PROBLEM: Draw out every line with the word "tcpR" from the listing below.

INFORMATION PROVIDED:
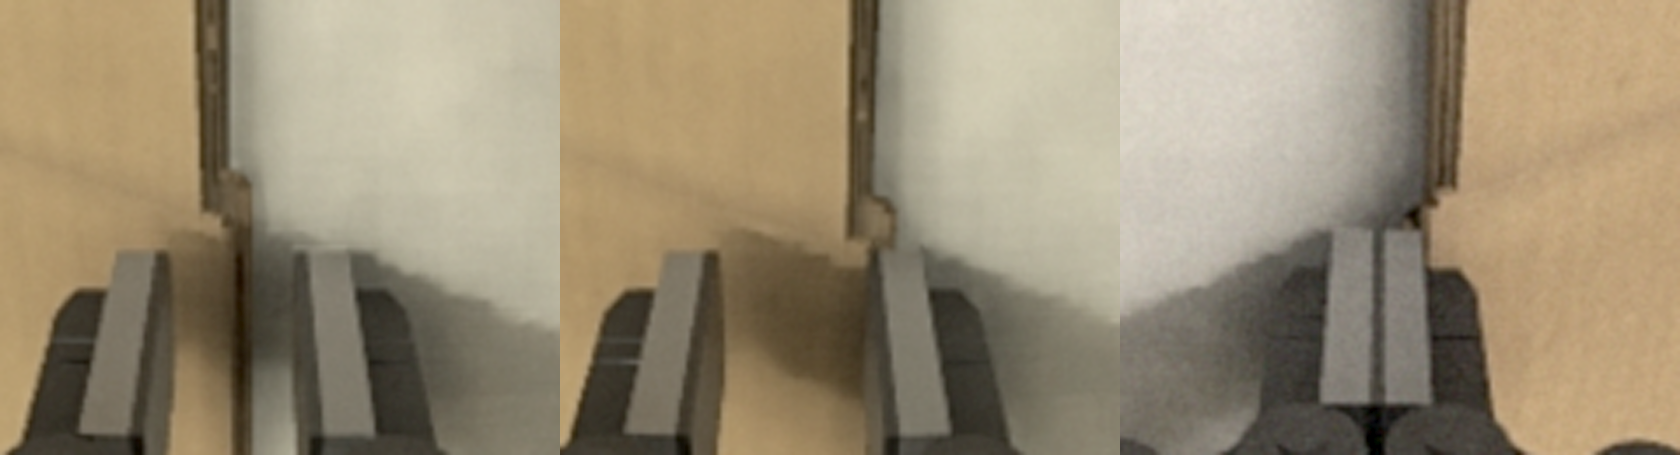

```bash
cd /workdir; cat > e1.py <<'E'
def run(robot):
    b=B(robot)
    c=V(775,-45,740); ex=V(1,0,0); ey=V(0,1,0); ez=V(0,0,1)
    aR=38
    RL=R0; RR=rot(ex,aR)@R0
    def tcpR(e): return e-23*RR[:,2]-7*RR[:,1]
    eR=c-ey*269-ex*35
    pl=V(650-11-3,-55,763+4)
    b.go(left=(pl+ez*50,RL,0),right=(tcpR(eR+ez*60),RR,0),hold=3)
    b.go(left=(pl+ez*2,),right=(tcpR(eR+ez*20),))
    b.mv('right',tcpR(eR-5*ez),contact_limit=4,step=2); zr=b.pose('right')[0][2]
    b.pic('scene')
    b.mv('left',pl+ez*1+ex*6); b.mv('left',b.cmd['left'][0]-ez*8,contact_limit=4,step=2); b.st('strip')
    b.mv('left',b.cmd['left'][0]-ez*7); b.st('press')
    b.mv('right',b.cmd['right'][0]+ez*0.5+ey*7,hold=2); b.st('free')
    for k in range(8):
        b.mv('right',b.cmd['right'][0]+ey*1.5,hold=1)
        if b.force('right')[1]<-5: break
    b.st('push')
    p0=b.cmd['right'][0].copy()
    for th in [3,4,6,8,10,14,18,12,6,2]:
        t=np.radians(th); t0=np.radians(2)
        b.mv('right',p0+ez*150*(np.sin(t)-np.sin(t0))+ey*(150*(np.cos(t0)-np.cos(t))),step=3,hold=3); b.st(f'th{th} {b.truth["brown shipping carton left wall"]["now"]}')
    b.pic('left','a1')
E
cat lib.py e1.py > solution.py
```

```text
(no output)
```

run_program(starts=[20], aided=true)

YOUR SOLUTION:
    def tcpR(e): return e-23*RR[:,2]-7*RR[:,1]
    b.go(left=(pl+ez*50,RL,0),right=(tcpR(eR+ez*60),RR,0),hold=3)
    b.go(left=(pl+ez*2,),right=(tcpR(eR+ez*20),))
    b.mv('right',tcpR(eR-5*ez),contact_limit=4,step=2); zr=b.pose('right')[0][2]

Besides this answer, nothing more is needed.